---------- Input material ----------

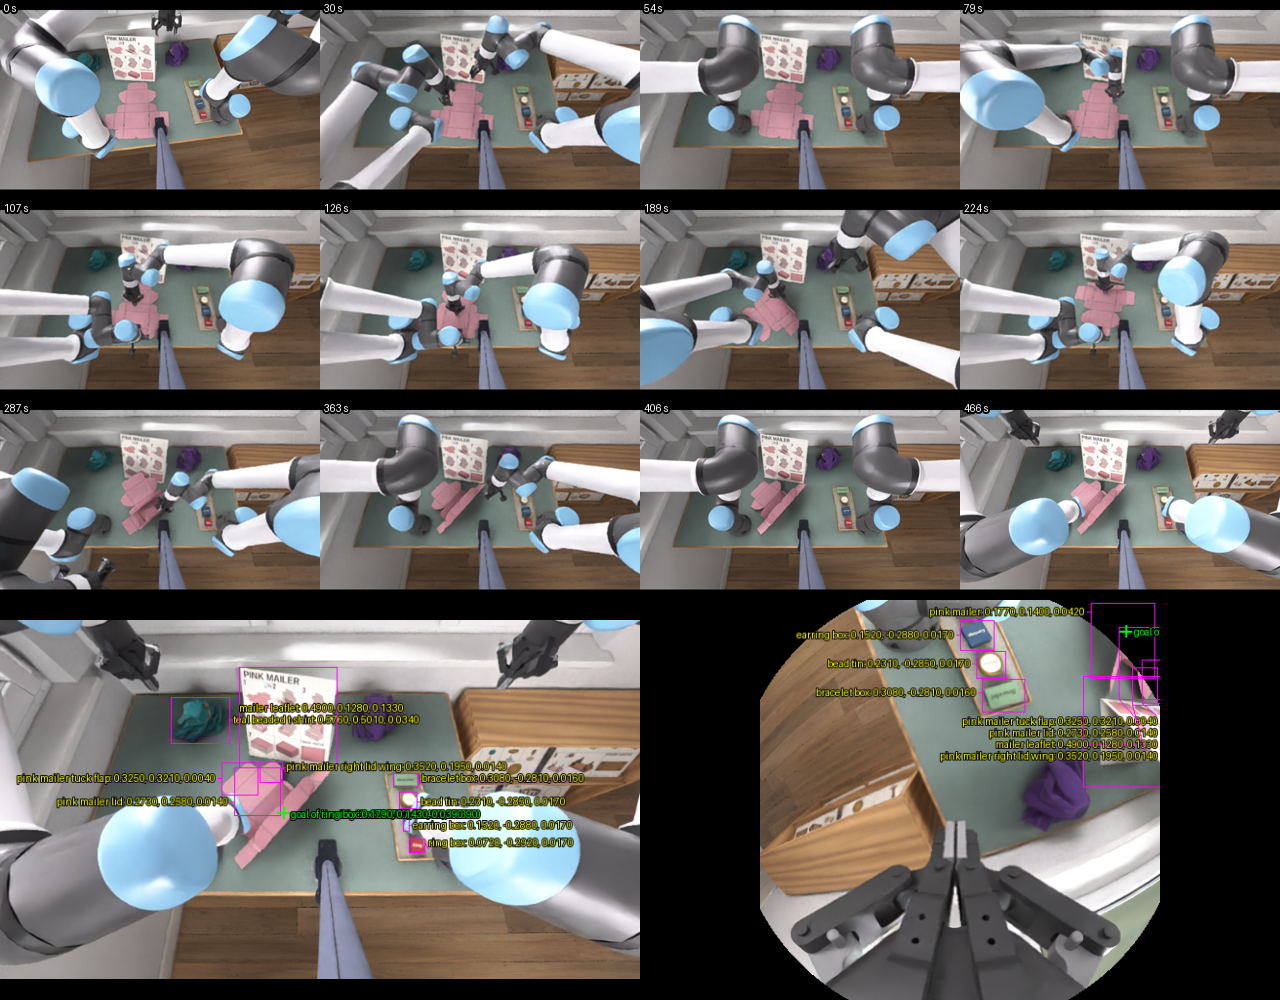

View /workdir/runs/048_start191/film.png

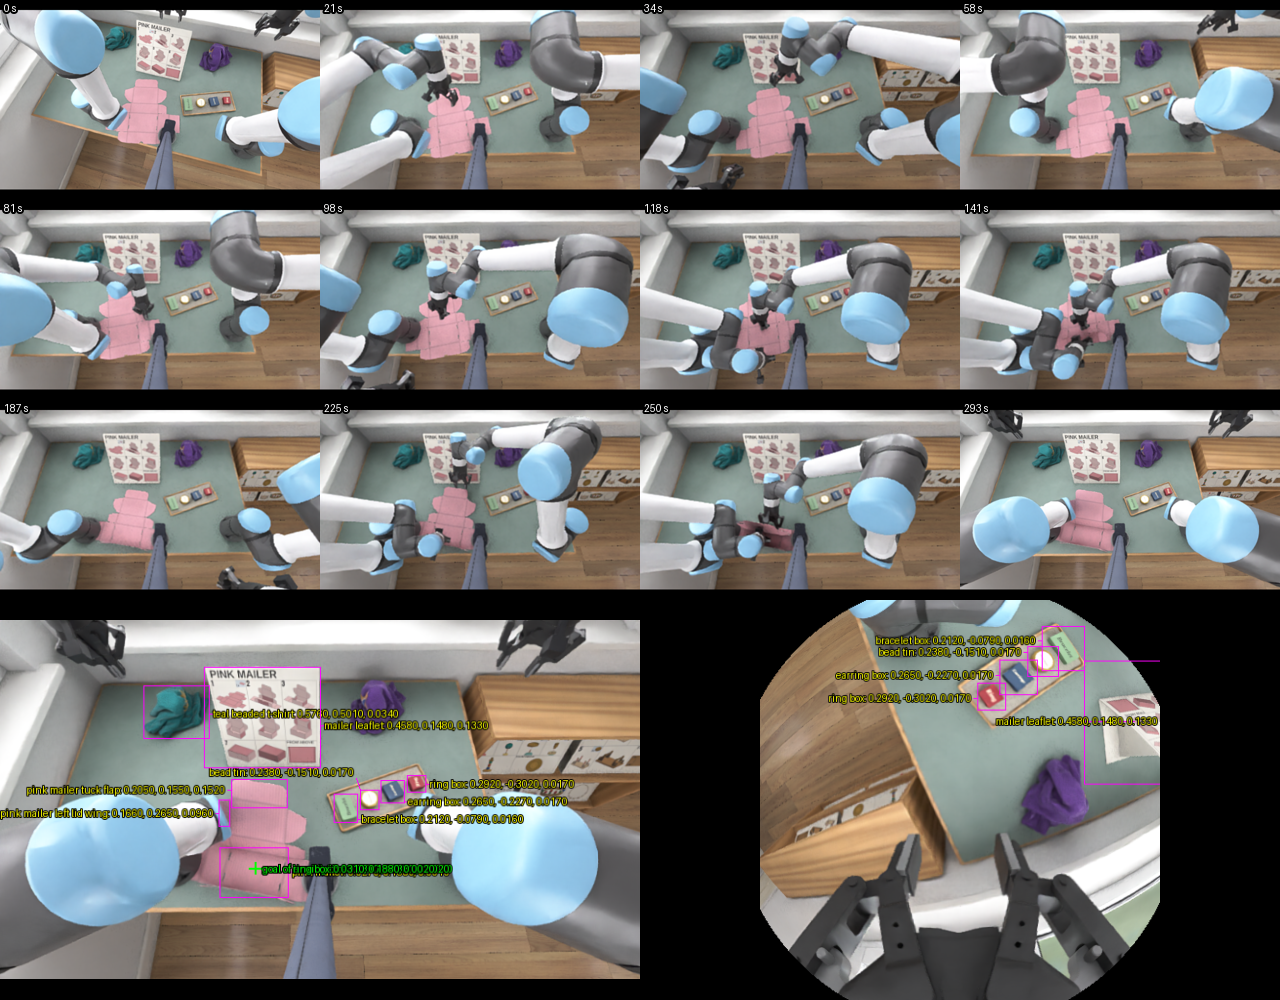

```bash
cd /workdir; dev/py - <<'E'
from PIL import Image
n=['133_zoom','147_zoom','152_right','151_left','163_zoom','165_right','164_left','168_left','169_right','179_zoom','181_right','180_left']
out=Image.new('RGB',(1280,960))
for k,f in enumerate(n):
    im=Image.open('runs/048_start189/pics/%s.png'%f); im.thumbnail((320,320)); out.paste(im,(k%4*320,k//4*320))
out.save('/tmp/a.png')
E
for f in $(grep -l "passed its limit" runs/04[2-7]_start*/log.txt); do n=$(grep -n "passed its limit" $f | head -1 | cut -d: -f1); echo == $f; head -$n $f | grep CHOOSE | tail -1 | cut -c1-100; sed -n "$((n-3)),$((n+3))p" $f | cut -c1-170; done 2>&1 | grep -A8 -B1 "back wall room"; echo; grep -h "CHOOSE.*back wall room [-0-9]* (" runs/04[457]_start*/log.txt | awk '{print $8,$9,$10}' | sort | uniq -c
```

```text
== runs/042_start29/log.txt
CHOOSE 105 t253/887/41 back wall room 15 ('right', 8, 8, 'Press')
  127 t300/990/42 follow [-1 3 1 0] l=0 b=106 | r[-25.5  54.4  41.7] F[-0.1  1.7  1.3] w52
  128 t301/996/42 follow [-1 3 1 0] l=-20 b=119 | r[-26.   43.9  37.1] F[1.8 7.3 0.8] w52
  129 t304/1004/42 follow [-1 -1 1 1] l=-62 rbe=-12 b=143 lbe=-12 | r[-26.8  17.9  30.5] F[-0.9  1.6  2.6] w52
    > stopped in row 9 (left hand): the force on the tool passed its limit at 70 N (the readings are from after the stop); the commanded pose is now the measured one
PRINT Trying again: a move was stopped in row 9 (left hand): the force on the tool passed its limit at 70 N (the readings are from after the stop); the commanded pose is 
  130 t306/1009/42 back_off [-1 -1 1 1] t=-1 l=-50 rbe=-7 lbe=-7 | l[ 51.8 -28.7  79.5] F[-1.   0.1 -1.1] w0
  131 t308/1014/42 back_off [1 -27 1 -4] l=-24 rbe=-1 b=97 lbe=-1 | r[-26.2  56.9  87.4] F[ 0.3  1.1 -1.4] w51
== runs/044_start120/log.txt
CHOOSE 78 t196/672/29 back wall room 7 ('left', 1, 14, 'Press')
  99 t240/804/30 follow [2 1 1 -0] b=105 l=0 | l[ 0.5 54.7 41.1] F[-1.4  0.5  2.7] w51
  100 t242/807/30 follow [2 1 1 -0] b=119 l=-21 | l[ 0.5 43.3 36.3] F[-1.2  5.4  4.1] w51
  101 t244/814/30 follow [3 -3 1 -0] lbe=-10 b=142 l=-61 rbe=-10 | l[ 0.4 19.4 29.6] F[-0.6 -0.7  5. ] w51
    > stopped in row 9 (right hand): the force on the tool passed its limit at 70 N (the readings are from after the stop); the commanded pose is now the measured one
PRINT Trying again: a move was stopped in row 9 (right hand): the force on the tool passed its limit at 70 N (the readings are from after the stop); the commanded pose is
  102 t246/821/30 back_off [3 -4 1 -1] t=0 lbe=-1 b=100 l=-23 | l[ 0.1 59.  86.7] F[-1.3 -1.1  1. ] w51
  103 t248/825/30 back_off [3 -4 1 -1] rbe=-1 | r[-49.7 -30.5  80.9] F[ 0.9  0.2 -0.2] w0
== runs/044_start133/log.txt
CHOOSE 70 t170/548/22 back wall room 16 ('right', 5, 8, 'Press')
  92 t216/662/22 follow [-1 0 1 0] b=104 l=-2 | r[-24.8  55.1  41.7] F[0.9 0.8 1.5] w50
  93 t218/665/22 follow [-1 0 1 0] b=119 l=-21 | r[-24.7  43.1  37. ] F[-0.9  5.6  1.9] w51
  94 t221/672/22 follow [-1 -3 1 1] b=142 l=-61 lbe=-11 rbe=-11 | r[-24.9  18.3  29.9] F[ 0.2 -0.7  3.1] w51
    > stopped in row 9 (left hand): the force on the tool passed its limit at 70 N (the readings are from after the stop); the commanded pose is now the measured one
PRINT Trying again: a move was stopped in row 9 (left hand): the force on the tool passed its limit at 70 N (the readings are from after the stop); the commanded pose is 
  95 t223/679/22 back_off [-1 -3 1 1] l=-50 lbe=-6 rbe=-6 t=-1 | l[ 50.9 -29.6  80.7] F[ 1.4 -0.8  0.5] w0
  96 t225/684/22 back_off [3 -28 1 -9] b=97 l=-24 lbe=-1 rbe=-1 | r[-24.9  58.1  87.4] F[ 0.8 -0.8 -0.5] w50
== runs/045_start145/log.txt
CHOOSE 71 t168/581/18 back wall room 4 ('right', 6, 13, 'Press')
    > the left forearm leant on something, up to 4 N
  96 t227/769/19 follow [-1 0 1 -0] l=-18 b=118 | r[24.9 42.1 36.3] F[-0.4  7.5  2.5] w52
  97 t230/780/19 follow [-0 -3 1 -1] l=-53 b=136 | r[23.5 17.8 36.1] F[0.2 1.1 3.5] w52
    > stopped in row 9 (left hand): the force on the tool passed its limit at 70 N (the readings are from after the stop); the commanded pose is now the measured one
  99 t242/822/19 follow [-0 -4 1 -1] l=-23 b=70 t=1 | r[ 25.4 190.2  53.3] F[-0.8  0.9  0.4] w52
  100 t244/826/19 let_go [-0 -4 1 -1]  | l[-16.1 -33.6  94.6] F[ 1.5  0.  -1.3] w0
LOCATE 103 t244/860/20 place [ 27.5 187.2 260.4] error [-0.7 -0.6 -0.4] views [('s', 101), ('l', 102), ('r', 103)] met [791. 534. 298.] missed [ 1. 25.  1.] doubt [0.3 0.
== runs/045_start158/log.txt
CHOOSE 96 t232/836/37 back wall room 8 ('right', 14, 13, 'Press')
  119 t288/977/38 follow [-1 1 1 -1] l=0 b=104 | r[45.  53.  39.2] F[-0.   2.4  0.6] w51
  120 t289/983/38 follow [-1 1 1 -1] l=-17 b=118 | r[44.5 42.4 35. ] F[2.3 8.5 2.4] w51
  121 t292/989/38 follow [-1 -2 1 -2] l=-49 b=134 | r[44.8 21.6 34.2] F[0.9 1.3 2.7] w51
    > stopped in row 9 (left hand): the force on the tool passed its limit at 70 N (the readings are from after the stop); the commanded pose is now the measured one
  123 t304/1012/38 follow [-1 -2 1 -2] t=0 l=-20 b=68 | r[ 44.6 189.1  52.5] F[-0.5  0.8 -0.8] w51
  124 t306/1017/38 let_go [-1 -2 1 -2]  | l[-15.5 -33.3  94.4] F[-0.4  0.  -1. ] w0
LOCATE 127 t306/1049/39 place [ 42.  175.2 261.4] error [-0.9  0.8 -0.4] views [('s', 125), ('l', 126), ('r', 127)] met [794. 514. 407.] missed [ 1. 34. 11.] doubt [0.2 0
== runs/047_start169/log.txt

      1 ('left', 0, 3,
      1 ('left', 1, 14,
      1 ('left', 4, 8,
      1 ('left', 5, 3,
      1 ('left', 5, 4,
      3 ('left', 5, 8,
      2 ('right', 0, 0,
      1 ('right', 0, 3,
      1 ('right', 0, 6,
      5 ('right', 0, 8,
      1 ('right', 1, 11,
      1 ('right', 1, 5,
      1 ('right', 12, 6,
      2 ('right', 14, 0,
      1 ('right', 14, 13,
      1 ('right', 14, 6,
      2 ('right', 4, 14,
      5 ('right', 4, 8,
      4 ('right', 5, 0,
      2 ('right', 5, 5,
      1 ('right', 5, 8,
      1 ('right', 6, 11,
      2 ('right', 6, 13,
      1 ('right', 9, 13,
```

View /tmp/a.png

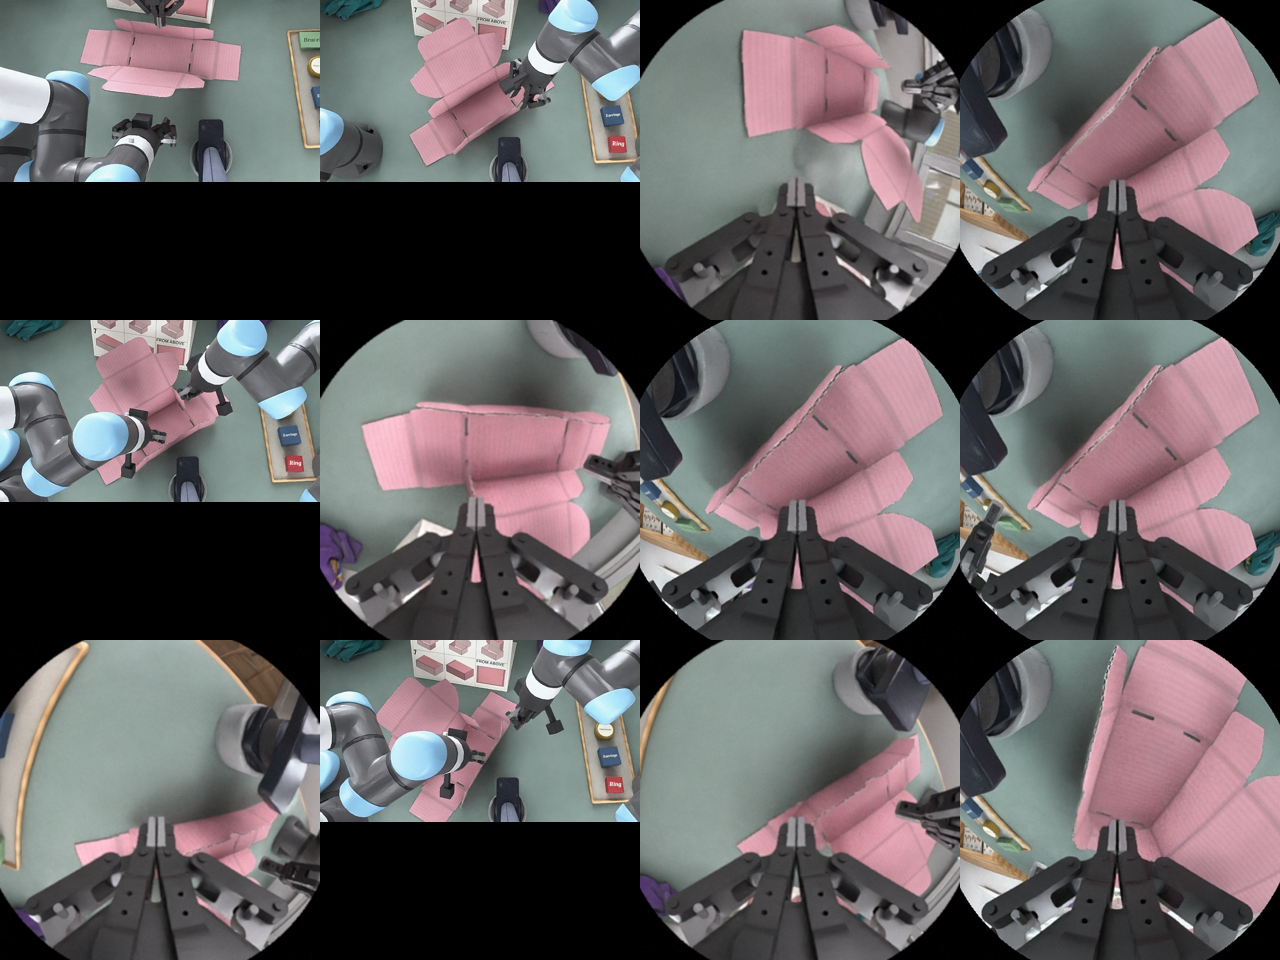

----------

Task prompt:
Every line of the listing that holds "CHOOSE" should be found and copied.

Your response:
for f in $(grep -l "passed its limit" runs/04[2-7]_start*/log.txt); do n=$(grep -n "passed its limit" $f | head -1 | cut -d: -f1); echo == $f; head -$n $f | grep CHOOSE | tail -1 | cut -c1-100; sed -n "$((n-3)),$((n+3))p" $f | cut -c1-170; done 2>&1 | grep -A8 -B1 "back wall room"; echo; grep -h "CHOOSE.*back wall room [-0-9]* (" runs/04[457]_start*/log.txt | awk '{print $8,$9,$10}' | sort | uniq -c
CHOOSE 105 t253/887/41 back wall room 15 ('right', 8, 8, 'Press')
CHOOSE 78 t196/672/29 back wall room 7 ('left', 1, 14, 'Press')
CHOOSE 70 t170/548/22 back wall room 16 ('right', 5, 8, 'Press')
CHOOSE 71 t168/581/18 back wall room 4 ('right', 6, 13, 'Press')
CHOOSE 96 t232/836/37 back wall room 8 ('right', 14, 13, 'Press')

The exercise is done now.